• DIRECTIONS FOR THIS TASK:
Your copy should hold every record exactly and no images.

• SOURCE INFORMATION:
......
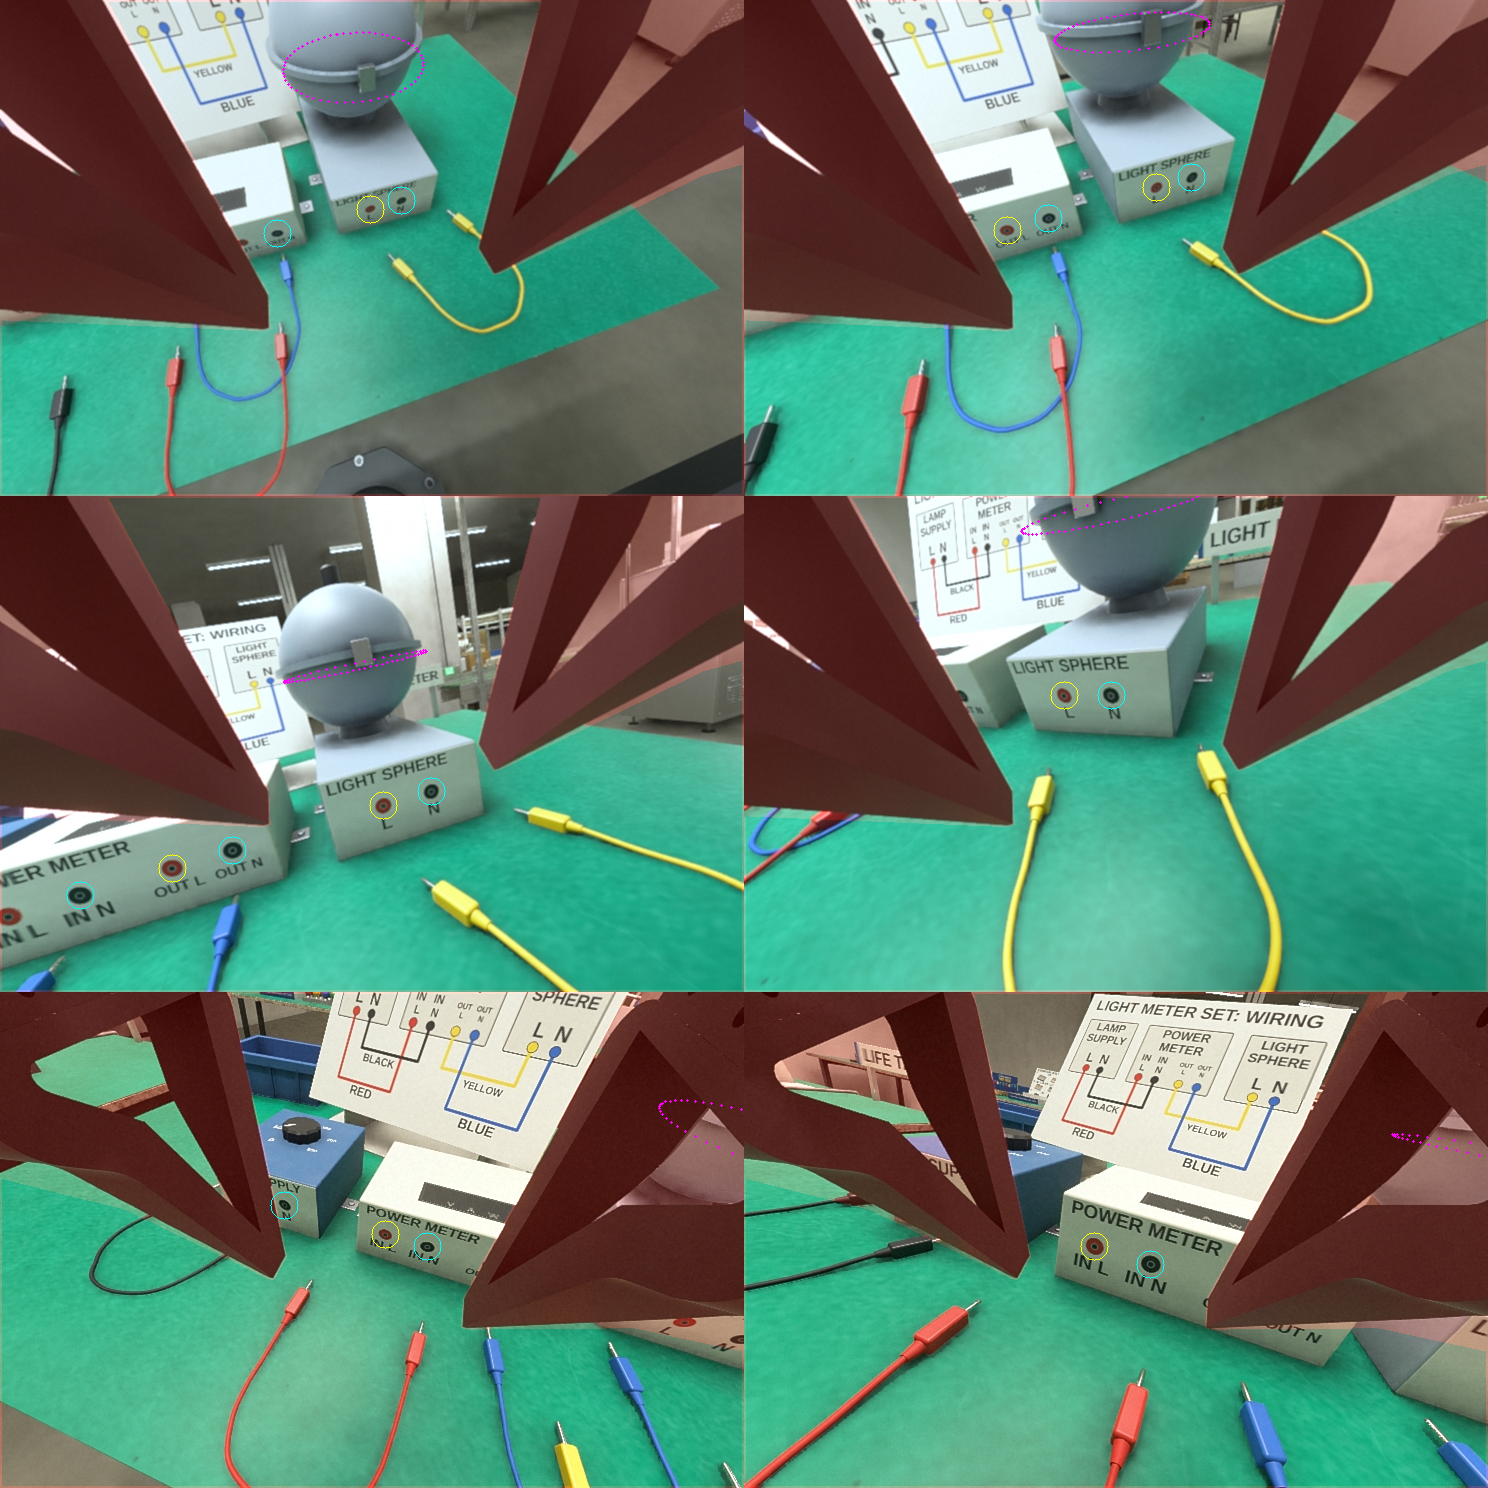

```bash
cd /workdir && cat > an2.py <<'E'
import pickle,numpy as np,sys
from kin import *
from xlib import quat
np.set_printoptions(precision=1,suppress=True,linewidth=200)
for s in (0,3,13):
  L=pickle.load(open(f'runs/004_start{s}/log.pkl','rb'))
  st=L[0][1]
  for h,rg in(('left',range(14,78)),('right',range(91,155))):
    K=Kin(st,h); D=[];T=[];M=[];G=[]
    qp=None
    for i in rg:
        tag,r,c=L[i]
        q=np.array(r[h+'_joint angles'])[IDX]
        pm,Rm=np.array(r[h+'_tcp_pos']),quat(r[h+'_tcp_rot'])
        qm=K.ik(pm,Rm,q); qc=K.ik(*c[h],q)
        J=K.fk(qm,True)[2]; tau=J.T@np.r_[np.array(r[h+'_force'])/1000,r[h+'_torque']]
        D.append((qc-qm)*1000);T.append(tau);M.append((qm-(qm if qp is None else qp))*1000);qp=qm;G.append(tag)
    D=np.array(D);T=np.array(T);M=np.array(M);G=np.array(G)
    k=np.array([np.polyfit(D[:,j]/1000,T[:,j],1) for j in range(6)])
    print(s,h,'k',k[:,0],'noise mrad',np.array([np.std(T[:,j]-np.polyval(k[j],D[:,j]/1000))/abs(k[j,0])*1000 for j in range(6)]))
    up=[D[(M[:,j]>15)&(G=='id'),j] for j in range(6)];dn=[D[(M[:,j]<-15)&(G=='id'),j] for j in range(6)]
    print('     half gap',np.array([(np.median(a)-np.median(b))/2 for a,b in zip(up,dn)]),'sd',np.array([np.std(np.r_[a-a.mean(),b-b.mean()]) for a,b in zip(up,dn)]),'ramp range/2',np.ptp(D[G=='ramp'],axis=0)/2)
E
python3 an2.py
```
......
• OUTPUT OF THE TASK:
```bash
cd /workdir && cat > an2.py <<'E'
import pickle,numpy as np,sys
from kin import *
from xlib import quat
np.set_printoptions(precision=1,suppress=True,linewidth=200)
for s in (0,3,13):
  L=pickle.load(open(f'runs/004_start{s}/log.pkl','rb'))
  st=L[0][1]
  for h,rg in(('left',range(14,78)),('right',range(91,155))):
    K=Kin(st,h); D=[];T=[];M=[];G=[]
    qp=None
    for i in rg:
        tag,r,c=L[i]
        q=np.array(r[h+'_joint angles'])[IDX]
        pm,Rm=np.array(r[h+'_tcp_pos']),quat(r[h+'_tcp_rot'])
        qm=K.ik(pm,Rm,q); qc=K.ik(*c[h],q)
        J=K.fk(qm,True)[2]; tau=J.T@np.r_[np.array(r[h+'_force'])/1000,r[h+'_torque']]
        D.append((qc-qm)*1000);T.append(tau);M.append((qm-(qm if qp is None else qp))*1000);qp=qm;G.append(tag)
    D=np.array(D);T=np.array(T);M=np.array(M);G=np.array(G)
    k=np.array([np.polyfit(D[:,j]/1000,T[:,j],1) for j in range(6)])
    print(s,h,'k',k[:,0],'noise mrad',np.array([np.std(T[:,j]-np.polyval(k[j],D[:,j]/1000))/abs(k[j,0])*1000 for j in range(6)]))
    up=[D[(M[:,j]>15)&(G=='id'),j] for j in range(6)];dn=[D[(M[:,j]<-15)&(G=='id'),j] for j in range(6)]
    print('     half gap',np.array([(np.median(a)-np.median(b))/2 for a,b in zip(up,dn)]),'sd',np.array([np.std(np.r_[a-a.mean(),b-b.mean()]) for a,b in zip(up,dn)]),'ramp range/2',np.ptp(D[G=='ramp'],axis=0)/2)
E
python3 an2.py
```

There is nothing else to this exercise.